MOONG DAL AND BAKED SOURDOUGH PAKORAS
I feel like I’m finally getting better at cooking Indian food. It’s always a struggle in terms of cooking up something delicious but the end product not tasting anywhere near what is found at the restaurants. Not saying that my food isn’t restaurant quality, but it just doesn’t have that…”taste” - you know what I mean, right?
I even paid a visit to my local Fruiticana in search for the herb blend, “asafoetida”, with no luck. I even asked for the Hindi word for it, “hing”. I’ve read that this spice blend is what makes Indian food tastes like Indian food. Ah, well…perhaps next time.
Luckily, for some reason, this moong dal and baked sourdough pakoras turned out surprisingly well. The moong dal was awesome - super hearty, healthy, protein-packed and full of flavour. The pakoras were indeed a healthy version of the traditionally deep-fried appetizer and street food, but I was surprised at how easy it was to make! Both of these enticing dishes were brought together with raita, a cucumber and yogurt sauce which I sadly can’t take any credit for!
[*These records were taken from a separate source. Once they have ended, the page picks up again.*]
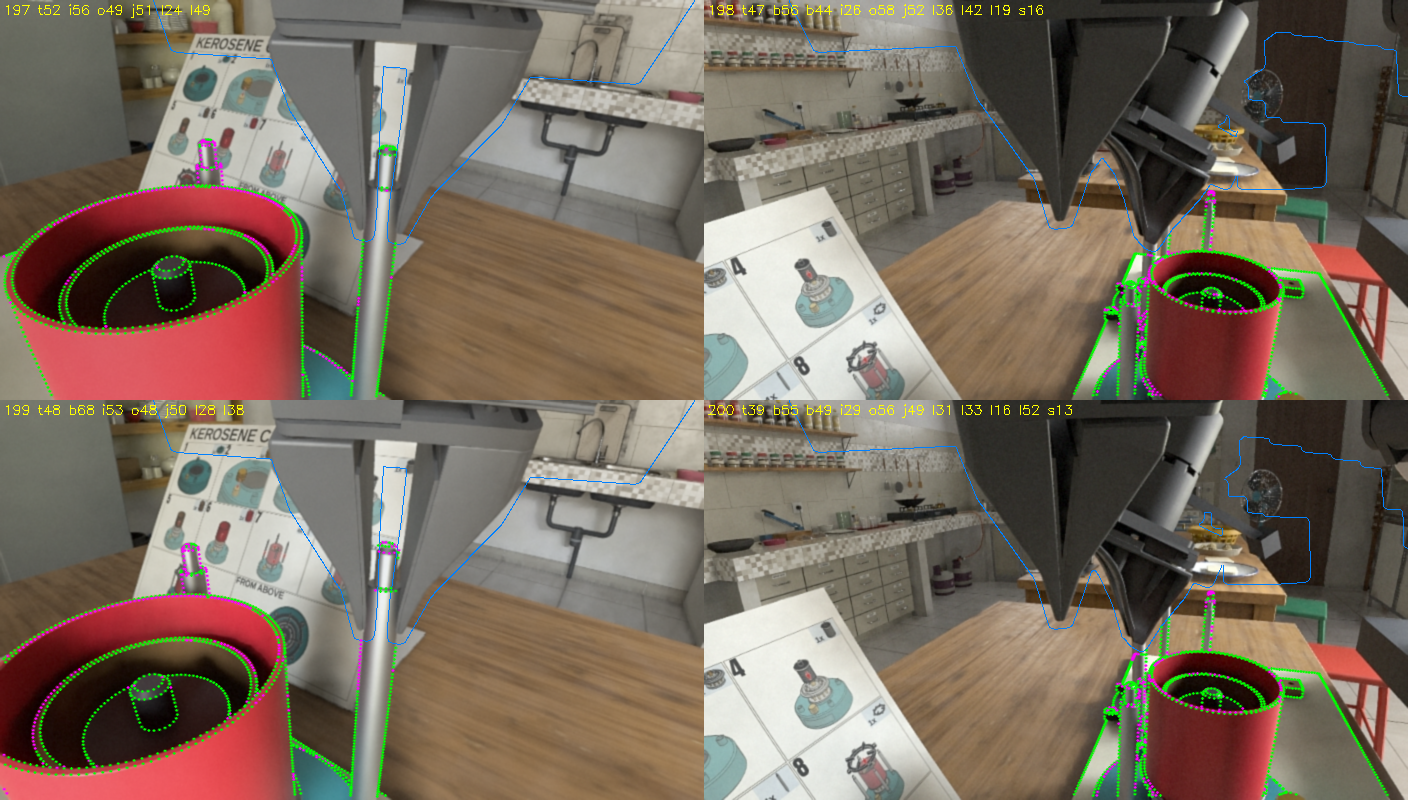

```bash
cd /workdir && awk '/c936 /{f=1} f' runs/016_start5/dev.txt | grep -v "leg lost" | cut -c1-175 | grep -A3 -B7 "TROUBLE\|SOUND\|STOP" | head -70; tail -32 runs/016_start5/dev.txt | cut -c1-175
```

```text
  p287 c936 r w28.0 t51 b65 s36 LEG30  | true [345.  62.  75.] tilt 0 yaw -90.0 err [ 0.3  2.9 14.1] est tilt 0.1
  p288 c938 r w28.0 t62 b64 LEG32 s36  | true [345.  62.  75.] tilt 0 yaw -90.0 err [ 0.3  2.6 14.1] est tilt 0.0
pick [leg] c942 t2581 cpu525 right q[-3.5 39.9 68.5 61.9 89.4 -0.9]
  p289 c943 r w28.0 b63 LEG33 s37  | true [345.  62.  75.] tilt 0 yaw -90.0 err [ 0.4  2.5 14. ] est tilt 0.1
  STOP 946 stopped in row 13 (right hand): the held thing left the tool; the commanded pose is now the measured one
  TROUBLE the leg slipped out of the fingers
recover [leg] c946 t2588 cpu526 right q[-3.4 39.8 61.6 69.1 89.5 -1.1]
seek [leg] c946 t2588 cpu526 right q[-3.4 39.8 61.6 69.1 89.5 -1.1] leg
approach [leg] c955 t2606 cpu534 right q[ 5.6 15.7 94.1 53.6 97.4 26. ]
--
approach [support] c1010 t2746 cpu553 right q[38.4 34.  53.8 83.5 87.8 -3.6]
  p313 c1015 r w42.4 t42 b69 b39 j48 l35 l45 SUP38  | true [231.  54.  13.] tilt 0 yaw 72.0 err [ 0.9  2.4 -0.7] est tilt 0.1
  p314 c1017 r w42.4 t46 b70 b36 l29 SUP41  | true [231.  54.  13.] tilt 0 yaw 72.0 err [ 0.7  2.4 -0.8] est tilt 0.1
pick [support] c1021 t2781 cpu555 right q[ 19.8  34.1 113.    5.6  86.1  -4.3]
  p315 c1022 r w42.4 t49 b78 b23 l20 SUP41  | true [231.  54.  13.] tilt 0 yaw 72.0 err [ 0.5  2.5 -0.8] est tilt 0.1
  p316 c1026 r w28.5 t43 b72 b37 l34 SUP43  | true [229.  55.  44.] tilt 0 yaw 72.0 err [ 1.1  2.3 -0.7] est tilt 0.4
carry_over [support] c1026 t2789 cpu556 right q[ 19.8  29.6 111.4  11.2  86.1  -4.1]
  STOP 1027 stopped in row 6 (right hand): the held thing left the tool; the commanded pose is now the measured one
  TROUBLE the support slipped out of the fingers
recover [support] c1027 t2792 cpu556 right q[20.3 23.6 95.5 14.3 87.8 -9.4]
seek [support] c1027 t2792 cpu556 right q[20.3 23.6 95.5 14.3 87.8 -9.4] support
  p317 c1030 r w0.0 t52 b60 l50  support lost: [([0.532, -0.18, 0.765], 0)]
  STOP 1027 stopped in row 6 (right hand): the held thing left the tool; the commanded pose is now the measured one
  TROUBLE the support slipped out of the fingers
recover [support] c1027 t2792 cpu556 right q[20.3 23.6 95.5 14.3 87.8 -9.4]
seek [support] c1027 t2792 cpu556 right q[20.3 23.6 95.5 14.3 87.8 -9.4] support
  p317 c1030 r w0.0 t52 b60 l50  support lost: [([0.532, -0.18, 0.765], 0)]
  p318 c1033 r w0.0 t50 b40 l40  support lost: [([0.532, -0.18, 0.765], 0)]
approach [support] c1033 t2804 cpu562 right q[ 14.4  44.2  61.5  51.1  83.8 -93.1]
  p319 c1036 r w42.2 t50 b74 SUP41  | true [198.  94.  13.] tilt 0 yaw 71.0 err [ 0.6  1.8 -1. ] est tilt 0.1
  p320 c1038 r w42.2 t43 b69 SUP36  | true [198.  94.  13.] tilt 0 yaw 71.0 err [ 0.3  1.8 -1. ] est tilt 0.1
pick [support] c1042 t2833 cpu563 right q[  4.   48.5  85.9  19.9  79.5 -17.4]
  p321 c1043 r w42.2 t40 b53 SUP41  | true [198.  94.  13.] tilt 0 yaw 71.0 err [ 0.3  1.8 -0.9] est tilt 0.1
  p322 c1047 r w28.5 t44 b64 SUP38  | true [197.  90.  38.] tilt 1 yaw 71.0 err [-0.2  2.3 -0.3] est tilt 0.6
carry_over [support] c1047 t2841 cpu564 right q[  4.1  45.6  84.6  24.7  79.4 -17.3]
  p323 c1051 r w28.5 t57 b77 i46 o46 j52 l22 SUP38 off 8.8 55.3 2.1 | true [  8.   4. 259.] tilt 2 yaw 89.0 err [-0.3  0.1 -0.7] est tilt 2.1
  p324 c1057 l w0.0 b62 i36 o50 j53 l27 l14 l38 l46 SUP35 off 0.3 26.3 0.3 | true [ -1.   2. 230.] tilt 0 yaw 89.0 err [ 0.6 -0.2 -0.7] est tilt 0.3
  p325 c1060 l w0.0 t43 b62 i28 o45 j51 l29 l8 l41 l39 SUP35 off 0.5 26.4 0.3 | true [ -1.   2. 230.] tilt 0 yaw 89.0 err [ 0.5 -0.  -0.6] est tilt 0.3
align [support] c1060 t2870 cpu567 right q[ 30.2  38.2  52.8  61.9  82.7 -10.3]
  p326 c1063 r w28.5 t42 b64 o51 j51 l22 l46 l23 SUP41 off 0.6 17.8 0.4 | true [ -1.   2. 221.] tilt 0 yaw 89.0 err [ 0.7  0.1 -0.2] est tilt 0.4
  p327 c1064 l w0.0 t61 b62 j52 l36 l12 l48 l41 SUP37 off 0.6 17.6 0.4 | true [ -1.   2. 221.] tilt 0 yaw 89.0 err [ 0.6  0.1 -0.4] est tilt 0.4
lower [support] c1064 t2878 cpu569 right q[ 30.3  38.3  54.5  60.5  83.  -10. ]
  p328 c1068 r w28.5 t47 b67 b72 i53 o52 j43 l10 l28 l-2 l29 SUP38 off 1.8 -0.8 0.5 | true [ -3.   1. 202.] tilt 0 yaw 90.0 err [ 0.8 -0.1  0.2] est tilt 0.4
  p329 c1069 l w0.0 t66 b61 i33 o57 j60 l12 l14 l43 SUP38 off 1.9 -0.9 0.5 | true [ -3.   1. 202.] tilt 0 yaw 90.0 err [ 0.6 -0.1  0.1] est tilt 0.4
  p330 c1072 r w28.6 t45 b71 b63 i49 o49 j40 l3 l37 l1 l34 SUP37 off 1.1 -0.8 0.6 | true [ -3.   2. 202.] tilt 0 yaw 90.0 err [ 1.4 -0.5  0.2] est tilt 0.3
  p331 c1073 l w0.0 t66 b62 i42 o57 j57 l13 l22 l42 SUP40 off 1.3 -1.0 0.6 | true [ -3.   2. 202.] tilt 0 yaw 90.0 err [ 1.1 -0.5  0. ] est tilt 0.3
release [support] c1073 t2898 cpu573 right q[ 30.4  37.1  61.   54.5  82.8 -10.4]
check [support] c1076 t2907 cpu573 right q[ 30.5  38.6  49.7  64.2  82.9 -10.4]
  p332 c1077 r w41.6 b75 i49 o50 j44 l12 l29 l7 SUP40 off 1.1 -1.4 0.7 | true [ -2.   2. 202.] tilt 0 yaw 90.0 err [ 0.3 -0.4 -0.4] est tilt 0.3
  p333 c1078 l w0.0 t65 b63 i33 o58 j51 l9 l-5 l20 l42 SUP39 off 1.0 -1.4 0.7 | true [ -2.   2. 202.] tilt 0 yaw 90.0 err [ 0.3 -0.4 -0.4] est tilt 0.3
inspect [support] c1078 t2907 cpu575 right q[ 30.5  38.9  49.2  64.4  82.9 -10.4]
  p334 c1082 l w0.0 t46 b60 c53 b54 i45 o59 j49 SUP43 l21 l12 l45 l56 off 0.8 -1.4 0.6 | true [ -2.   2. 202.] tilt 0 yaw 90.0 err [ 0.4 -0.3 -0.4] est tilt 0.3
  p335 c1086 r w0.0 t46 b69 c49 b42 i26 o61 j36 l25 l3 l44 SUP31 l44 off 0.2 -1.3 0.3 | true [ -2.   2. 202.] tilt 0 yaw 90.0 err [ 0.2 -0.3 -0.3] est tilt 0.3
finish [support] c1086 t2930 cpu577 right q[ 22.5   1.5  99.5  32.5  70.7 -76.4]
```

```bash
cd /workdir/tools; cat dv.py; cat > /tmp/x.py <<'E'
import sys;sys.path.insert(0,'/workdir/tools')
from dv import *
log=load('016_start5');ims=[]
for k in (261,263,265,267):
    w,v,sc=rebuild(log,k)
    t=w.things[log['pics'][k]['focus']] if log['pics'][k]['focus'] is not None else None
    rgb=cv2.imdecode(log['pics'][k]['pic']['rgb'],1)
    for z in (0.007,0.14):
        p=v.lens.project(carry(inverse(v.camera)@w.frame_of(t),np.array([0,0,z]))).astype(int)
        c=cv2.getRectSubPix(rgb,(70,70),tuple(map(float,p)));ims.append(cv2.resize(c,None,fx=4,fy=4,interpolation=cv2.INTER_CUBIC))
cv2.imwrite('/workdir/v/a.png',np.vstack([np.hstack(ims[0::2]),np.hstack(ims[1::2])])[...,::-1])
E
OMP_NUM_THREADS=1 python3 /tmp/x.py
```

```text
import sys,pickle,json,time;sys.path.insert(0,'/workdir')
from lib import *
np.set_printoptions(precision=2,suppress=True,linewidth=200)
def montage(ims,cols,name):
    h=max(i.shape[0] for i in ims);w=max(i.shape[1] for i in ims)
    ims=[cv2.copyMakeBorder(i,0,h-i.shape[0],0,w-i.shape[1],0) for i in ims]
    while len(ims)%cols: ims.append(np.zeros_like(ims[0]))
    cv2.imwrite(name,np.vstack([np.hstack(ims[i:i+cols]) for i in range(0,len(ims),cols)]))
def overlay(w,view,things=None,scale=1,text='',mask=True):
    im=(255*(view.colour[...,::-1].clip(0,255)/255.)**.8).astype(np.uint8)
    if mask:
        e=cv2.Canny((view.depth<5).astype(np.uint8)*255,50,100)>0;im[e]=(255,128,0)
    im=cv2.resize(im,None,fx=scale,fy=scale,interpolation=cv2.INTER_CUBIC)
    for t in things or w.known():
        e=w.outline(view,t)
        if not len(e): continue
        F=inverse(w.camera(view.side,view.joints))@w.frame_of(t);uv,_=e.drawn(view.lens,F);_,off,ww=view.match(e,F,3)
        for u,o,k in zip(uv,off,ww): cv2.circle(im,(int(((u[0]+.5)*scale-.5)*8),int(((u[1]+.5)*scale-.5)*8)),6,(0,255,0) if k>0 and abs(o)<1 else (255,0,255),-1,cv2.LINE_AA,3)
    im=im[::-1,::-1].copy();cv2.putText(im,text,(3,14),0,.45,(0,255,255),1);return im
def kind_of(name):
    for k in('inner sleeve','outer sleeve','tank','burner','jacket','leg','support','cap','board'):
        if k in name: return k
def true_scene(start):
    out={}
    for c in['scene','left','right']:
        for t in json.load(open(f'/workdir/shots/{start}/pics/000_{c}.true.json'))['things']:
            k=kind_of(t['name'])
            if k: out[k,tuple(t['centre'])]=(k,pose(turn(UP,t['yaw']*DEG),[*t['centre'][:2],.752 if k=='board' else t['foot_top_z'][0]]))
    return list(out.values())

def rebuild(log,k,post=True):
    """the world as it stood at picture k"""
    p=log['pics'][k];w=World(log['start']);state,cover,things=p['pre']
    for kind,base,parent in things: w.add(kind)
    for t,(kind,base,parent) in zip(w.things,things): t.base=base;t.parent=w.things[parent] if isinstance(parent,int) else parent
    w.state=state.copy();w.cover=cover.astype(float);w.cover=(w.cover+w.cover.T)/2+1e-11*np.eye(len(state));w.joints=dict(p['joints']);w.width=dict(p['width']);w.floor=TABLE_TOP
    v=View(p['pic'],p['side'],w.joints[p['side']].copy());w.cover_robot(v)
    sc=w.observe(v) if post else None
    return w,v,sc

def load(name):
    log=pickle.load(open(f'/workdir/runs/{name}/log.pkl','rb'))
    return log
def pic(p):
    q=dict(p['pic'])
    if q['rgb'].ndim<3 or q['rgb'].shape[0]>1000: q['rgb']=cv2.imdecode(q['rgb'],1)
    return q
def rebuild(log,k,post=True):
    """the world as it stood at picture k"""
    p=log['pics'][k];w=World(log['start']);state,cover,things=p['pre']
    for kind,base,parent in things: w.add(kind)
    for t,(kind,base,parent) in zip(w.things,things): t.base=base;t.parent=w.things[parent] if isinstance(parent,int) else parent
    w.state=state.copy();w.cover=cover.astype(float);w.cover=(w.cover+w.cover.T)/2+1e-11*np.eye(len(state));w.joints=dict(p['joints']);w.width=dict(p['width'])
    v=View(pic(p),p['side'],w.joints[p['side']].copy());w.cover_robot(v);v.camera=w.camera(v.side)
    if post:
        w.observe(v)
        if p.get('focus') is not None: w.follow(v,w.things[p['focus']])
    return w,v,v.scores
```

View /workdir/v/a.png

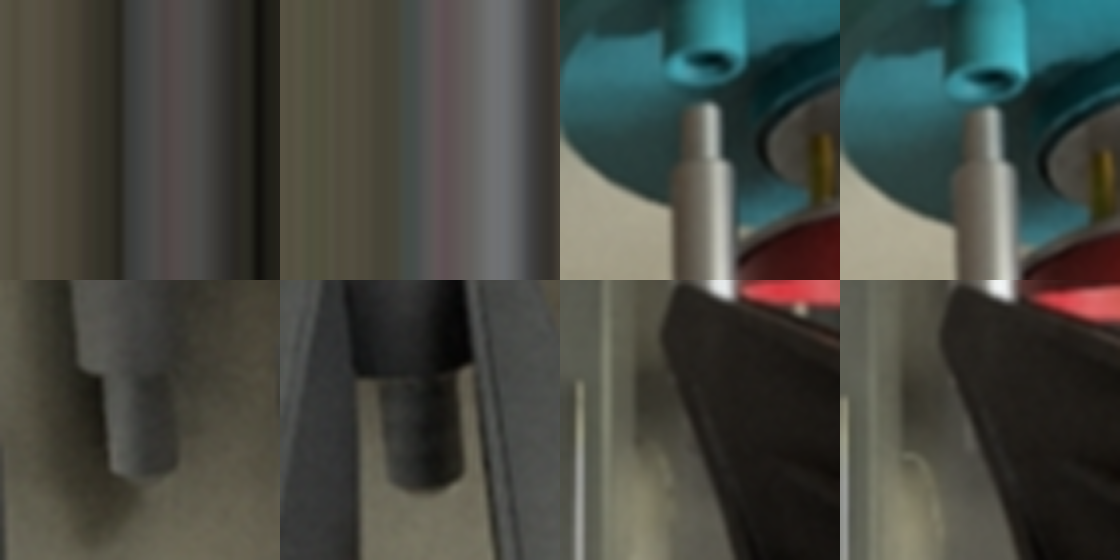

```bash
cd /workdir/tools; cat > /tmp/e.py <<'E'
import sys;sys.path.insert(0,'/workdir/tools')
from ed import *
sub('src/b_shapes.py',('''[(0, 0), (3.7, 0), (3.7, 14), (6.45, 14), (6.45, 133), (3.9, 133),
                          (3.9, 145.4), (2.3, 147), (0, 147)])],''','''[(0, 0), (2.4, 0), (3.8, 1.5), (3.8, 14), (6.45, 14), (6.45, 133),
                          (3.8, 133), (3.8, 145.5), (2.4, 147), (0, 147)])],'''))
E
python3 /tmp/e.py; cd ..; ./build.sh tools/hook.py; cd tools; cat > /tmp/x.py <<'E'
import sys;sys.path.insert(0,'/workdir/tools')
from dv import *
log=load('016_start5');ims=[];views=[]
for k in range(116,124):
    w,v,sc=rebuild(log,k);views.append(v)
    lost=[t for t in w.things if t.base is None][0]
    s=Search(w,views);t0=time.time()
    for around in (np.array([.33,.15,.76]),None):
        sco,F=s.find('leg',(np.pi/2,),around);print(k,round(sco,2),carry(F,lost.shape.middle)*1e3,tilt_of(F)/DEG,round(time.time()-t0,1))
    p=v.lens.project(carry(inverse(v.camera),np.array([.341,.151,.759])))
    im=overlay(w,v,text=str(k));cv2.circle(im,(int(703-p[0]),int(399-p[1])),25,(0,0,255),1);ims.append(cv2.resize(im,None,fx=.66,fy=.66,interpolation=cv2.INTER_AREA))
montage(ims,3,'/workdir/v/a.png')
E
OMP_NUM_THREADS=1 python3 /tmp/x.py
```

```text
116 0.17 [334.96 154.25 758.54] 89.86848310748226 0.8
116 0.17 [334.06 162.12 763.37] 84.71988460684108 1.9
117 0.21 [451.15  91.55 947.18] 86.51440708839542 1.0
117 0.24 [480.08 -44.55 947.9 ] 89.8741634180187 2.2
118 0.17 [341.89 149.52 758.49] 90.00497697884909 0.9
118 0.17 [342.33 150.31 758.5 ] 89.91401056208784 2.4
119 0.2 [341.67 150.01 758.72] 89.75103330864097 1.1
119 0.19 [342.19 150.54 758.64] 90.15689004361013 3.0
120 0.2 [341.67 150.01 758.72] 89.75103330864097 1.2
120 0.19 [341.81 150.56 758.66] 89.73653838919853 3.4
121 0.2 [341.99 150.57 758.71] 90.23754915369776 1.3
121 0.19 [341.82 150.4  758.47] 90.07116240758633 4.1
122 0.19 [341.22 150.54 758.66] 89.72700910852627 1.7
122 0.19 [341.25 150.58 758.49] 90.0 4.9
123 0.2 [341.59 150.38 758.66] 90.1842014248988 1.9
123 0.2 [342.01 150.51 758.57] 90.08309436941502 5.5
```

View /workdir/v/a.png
MOONG DAL AND BAKED SOURDOUGH PAKORAS - serves 4 - 6
Moong dal
2 cups split yellow mung beans
3 tbsp ghee
1/2 white onion
7 garlic cloves
2” knob of ginger, peeled
2 tbsp turmeric
1 1/2 tbsp garam masala
1/2 tsp ground chili powder
3/4 tsp ground cumin
1 tbsp kasoor methi (dried fenugreek leaves)
1 hot house tomato, diced
4 cups vegetable stock
1 cup water
1 tsp kosher salt
freshly ground pepper, as needed
1 bay leaf
Pakoras
1 small head broccoli, stems included, ends trimmed
2 small carrots, peeled
1/8 white onion
1 tbsp garam masala
1 cup chickpea flour
2/3 cup sourdough discard
1/4 cup fresh cilantro, roughly chopped
flaked sea salt, for finishing
1/8 cup vegetable oil (spray works as well)
For the moong dal:
Soak the mung beans overnight in water. When ready to use, drain and set aside.
In a food processor, place the ginger, garlic and onion and blitz until finely chopped and almost paste-like.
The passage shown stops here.